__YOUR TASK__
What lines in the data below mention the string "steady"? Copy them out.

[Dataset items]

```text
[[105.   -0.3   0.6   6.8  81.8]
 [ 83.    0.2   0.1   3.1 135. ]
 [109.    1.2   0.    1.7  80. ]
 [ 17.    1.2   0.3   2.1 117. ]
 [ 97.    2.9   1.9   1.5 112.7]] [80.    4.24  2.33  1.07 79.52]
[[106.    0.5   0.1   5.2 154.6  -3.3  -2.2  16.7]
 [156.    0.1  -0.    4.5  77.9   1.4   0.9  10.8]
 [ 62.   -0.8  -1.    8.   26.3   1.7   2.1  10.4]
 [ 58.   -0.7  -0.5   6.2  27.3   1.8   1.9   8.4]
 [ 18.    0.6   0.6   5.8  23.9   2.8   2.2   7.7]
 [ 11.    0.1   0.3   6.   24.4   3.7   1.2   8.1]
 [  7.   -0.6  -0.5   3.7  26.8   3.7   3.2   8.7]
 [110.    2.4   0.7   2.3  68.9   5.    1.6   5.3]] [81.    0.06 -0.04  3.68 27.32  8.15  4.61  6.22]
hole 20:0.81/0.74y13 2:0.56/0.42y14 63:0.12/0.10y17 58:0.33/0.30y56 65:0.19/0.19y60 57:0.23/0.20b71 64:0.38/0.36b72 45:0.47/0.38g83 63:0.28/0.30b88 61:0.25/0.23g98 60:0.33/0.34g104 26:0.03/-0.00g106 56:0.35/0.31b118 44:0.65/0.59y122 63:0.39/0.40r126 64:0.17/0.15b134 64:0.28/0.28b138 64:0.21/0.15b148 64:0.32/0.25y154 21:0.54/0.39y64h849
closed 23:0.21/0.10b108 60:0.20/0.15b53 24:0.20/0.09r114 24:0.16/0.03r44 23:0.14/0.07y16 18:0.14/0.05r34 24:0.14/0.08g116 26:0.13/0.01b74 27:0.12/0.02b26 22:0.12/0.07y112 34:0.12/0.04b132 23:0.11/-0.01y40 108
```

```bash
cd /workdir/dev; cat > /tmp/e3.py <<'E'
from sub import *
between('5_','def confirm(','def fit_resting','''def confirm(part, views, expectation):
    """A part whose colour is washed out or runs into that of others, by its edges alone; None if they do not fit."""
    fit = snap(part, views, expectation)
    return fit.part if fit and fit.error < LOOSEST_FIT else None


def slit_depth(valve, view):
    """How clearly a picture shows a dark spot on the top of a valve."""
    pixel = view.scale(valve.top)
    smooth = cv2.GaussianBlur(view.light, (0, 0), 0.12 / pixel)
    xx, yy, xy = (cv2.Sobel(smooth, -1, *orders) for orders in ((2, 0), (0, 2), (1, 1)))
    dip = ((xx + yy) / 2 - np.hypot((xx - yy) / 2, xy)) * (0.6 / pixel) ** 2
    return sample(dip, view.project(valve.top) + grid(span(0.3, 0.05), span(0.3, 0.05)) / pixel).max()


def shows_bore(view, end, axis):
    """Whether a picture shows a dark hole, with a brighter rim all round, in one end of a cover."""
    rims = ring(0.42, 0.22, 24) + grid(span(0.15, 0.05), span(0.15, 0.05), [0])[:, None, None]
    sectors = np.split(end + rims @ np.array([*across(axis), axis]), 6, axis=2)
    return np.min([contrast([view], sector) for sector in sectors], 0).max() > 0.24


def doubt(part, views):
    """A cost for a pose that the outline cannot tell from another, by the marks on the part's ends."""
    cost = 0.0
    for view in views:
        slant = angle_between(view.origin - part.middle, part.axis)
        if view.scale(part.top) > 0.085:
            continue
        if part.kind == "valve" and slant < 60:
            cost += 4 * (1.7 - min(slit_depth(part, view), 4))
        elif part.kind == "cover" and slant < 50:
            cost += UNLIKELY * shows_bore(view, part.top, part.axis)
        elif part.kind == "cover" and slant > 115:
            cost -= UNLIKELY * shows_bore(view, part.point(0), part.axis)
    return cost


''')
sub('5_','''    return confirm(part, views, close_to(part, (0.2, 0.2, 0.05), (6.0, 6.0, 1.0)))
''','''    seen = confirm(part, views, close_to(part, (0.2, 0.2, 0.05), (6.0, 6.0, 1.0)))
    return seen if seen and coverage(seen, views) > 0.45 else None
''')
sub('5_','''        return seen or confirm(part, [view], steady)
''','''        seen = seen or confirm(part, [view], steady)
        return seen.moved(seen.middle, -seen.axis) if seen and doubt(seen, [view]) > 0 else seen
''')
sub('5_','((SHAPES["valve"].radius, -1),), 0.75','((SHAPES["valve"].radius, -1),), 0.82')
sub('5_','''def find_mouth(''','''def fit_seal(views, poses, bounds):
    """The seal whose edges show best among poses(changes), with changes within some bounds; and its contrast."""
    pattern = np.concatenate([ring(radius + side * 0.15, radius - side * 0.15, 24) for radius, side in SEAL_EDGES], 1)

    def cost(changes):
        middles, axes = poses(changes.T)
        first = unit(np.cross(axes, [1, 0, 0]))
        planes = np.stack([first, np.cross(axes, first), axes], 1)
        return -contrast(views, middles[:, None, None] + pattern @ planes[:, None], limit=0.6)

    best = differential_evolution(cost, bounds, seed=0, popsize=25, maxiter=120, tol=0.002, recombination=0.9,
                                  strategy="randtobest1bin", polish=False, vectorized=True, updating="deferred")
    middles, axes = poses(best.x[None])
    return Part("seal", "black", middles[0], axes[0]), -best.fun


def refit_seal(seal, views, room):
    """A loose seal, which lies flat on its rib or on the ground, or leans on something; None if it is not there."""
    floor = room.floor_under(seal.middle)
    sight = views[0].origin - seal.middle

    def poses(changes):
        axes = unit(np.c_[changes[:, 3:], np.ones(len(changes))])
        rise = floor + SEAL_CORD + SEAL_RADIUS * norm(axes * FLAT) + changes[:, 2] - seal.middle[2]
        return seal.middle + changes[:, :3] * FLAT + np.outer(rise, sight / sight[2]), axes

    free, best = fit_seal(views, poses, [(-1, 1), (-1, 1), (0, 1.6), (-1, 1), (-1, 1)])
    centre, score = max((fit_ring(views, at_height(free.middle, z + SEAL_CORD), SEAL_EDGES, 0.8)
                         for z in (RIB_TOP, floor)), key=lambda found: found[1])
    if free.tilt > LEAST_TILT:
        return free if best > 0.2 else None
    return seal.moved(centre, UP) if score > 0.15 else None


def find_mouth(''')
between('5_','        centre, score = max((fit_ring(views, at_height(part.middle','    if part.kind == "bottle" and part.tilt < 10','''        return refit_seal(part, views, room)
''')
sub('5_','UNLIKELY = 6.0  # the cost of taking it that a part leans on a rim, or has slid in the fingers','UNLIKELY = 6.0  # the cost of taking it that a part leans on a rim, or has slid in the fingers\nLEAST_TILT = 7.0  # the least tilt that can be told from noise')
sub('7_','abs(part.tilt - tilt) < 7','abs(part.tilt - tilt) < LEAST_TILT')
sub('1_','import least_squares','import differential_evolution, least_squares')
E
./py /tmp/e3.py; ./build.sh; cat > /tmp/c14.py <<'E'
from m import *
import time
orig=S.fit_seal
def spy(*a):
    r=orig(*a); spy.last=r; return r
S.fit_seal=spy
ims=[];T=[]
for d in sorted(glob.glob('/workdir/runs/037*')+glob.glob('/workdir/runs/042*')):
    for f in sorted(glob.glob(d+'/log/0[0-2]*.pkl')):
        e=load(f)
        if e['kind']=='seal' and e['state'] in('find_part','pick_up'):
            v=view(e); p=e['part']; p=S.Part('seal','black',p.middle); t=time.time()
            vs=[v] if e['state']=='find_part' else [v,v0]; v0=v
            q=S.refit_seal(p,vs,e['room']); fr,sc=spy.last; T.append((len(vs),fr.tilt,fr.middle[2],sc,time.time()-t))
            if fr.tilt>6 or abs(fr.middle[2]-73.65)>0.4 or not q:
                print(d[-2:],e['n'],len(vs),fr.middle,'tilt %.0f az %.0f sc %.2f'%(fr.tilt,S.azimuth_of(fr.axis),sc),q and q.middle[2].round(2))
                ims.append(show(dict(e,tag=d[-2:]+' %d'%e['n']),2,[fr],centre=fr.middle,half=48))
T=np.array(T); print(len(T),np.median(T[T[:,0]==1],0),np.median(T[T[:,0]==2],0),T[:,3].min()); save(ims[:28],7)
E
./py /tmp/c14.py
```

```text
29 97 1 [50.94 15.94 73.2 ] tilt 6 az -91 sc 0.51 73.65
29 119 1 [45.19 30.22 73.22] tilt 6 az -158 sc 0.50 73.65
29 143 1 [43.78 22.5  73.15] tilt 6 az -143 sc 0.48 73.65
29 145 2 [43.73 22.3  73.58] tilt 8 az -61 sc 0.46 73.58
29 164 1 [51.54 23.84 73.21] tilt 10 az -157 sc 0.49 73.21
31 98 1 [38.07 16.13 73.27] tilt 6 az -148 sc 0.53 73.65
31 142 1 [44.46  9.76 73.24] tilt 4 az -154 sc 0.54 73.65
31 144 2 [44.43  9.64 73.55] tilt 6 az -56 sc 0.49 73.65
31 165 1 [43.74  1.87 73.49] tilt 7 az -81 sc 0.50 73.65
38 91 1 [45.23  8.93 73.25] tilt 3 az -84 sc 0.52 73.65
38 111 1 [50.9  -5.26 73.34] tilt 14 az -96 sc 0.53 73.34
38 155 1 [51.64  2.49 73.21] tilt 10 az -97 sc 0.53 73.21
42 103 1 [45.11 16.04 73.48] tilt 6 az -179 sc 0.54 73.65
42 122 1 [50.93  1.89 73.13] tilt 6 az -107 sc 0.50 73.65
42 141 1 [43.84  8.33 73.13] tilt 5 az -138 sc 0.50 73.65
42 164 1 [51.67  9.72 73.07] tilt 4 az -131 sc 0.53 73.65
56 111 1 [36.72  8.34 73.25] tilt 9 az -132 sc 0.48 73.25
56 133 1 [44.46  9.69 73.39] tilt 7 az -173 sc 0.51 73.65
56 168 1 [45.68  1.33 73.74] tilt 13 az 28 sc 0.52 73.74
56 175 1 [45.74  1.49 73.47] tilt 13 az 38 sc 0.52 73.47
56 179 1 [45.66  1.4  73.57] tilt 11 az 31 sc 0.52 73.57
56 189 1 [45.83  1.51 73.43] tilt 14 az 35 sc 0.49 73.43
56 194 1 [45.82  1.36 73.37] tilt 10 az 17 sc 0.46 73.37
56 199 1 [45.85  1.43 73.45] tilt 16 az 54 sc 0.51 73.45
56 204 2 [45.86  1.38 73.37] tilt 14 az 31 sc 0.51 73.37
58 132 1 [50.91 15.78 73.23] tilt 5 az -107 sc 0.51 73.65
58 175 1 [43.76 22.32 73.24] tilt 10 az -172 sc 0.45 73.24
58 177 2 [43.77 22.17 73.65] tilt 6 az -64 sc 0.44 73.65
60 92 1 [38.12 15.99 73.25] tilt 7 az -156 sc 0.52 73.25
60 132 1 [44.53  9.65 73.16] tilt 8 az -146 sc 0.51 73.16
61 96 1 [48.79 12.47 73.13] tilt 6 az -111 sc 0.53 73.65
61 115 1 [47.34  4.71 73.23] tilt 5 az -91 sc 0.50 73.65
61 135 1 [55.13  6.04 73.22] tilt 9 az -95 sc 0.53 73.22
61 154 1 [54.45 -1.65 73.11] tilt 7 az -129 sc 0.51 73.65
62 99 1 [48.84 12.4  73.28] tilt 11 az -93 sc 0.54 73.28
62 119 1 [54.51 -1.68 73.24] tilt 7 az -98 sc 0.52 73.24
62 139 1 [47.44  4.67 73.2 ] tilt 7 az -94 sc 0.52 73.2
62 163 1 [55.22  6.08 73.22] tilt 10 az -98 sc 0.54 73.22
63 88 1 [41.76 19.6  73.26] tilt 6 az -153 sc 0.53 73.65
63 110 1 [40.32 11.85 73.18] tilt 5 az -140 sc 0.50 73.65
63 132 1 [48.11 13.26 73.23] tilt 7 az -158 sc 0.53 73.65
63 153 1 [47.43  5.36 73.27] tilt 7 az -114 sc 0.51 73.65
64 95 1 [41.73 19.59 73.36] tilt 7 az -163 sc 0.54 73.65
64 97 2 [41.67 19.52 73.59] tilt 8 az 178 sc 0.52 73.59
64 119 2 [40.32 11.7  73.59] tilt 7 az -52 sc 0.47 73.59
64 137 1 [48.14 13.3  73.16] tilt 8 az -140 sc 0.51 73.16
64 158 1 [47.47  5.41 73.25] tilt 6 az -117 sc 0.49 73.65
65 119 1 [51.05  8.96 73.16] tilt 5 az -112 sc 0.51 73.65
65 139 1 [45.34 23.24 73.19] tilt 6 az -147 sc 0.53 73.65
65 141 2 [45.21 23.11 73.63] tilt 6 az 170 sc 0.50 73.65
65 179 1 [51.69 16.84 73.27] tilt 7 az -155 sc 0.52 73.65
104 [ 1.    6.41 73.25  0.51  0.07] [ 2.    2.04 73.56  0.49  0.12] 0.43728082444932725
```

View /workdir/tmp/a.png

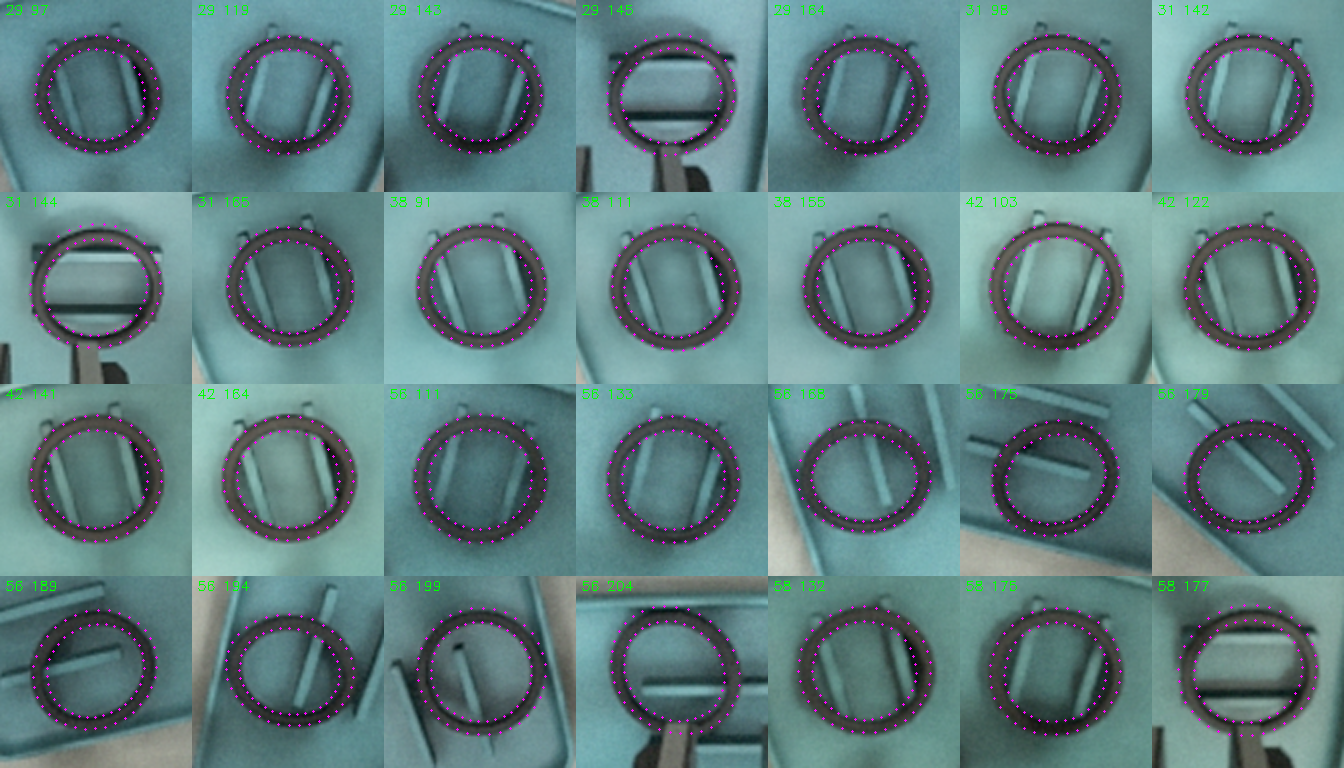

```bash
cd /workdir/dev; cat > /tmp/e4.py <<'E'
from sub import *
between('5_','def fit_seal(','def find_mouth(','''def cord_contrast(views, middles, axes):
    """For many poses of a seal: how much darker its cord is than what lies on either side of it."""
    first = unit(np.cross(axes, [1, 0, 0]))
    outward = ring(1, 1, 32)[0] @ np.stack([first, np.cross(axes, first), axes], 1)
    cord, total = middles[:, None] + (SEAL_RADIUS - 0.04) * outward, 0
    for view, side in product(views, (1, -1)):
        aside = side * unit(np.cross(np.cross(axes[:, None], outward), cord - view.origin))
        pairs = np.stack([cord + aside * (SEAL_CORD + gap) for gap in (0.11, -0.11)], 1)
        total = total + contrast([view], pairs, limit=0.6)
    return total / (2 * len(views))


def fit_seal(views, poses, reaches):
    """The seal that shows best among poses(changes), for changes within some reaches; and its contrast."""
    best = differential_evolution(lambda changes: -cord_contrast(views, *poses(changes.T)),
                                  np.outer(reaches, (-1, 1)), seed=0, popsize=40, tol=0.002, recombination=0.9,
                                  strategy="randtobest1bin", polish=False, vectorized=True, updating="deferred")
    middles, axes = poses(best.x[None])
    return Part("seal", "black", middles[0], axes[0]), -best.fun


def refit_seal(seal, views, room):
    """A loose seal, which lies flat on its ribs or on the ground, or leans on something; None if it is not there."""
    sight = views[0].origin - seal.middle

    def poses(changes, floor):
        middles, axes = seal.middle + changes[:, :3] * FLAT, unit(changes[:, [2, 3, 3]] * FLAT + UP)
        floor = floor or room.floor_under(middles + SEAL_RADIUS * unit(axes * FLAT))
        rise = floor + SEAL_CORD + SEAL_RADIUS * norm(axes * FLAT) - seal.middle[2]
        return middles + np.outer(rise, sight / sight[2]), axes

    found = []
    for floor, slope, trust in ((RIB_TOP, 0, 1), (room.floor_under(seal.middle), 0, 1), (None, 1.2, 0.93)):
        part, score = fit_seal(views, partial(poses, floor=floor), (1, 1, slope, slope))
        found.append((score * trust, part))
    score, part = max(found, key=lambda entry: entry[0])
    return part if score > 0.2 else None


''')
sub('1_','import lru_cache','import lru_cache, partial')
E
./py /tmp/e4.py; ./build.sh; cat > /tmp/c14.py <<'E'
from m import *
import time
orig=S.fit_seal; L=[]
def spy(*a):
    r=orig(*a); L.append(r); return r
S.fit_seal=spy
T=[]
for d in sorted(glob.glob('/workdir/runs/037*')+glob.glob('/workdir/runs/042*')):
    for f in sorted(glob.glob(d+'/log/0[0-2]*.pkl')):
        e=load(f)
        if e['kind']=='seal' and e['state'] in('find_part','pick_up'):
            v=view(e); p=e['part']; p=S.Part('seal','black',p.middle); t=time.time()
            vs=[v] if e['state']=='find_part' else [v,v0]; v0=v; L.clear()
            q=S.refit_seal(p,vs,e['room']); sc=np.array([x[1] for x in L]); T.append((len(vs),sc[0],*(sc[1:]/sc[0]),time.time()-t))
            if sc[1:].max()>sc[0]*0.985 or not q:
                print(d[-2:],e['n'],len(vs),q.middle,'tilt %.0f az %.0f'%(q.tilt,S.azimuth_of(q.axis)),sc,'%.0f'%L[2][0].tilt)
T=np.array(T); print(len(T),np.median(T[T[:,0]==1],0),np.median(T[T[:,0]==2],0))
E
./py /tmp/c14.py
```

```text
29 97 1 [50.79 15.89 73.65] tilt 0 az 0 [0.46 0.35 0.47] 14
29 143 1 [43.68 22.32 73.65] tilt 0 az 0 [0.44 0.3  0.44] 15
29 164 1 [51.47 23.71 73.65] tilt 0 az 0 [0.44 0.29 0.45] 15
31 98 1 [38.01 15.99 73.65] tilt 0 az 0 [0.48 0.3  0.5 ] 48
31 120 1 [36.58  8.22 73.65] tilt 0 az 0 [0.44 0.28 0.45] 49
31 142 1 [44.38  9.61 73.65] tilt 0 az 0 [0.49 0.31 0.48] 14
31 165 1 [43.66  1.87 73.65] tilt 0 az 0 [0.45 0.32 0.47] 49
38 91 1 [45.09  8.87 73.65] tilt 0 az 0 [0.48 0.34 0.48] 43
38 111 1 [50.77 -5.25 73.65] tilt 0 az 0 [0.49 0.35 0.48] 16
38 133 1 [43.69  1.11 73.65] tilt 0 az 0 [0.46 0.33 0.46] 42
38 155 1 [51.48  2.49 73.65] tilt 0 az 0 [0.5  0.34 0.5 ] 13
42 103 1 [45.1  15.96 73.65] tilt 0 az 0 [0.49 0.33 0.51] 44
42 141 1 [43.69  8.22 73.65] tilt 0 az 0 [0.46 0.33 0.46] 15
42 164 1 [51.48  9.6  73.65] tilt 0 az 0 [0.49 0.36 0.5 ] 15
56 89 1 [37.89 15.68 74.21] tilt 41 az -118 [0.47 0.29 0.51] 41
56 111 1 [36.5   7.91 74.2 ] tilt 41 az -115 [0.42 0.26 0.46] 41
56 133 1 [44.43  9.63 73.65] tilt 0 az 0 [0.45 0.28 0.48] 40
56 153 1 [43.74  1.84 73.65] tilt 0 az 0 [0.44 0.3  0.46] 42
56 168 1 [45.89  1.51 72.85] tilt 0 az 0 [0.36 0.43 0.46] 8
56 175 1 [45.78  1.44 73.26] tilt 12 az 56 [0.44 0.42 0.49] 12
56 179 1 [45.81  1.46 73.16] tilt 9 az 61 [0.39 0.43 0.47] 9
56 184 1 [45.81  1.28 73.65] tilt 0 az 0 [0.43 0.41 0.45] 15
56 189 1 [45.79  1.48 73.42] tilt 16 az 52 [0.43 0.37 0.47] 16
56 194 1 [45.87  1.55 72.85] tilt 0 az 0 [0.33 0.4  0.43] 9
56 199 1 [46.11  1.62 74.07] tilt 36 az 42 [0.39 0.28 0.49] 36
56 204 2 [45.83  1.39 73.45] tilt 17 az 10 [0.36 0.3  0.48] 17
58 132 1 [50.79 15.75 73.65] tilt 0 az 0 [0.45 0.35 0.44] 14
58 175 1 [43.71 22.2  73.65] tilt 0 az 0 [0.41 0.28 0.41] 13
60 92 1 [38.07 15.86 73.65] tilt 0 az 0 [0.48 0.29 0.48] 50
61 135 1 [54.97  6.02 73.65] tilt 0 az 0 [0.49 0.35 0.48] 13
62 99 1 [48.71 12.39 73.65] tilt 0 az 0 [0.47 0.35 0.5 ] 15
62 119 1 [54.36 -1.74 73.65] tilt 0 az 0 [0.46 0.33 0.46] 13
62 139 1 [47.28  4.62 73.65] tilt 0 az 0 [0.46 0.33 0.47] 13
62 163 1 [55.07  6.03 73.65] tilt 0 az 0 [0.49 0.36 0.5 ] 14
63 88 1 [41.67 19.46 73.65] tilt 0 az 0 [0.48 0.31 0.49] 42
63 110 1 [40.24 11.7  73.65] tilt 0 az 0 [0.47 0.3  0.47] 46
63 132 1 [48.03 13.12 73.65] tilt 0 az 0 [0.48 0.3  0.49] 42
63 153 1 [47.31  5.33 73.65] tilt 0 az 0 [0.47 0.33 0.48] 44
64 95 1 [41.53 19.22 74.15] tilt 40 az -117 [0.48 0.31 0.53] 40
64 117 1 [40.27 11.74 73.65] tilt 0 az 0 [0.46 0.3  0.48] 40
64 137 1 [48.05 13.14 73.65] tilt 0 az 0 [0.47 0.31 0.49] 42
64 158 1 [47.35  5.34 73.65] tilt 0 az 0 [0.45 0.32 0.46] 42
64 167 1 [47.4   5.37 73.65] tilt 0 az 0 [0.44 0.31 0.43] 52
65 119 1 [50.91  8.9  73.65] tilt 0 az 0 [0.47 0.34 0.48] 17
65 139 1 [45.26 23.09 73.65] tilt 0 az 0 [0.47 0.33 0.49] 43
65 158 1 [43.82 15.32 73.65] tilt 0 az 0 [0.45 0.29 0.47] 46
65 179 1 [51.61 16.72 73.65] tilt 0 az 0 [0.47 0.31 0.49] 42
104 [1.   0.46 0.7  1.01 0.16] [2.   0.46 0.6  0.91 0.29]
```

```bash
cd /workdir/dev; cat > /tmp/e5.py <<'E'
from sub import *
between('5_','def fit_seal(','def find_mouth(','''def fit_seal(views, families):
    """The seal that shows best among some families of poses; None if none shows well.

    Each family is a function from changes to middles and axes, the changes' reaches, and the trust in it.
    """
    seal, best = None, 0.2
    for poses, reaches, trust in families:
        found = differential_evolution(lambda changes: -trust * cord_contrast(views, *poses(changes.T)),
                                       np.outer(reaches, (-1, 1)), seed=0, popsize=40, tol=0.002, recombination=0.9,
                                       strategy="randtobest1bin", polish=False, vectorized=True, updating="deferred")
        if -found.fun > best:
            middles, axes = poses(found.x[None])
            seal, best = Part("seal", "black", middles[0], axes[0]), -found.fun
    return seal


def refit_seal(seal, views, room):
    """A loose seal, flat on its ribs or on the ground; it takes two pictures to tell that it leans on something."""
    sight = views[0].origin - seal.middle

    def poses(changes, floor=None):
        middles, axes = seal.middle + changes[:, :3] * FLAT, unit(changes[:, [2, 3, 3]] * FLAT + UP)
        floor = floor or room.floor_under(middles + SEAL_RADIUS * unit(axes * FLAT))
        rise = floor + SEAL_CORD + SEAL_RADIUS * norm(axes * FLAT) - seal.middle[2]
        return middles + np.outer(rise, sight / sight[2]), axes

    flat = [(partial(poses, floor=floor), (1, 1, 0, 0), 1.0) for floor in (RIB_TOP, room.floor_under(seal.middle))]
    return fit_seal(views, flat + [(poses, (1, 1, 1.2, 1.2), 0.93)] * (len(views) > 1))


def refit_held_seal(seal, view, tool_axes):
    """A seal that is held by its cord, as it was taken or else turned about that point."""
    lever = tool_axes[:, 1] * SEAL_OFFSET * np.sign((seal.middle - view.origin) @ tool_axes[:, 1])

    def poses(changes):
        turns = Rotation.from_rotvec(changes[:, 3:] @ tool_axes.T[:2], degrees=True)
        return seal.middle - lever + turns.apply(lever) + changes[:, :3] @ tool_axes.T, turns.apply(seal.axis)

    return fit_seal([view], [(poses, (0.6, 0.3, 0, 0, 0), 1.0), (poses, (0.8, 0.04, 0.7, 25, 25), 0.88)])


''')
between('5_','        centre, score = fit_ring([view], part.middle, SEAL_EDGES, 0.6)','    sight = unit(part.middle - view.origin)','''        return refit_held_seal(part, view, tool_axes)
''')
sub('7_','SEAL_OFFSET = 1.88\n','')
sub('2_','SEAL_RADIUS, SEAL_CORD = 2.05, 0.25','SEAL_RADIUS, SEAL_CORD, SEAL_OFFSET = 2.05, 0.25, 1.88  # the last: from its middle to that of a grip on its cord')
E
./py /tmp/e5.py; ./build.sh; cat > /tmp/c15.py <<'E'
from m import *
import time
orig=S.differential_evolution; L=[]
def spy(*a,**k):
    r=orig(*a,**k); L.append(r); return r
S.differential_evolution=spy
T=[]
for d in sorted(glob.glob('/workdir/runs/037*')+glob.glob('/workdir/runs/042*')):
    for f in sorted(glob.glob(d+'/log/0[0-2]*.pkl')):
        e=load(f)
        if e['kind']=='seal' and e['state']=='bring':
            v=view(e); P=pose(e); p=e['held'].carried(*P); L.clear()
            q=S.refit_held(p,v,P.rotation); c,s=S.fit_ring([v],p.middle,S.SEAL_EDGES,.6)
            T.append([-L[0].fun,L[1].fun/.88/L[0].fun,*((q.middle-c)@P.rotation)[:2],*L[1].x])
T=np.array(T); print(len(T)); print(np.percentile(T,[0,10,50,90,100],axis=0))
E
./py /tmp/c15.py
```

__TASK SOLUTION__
sub('5_','''        return seen or confirm(part, [view], steady)
''','''        seen = seen or confirm(part, [view], steady)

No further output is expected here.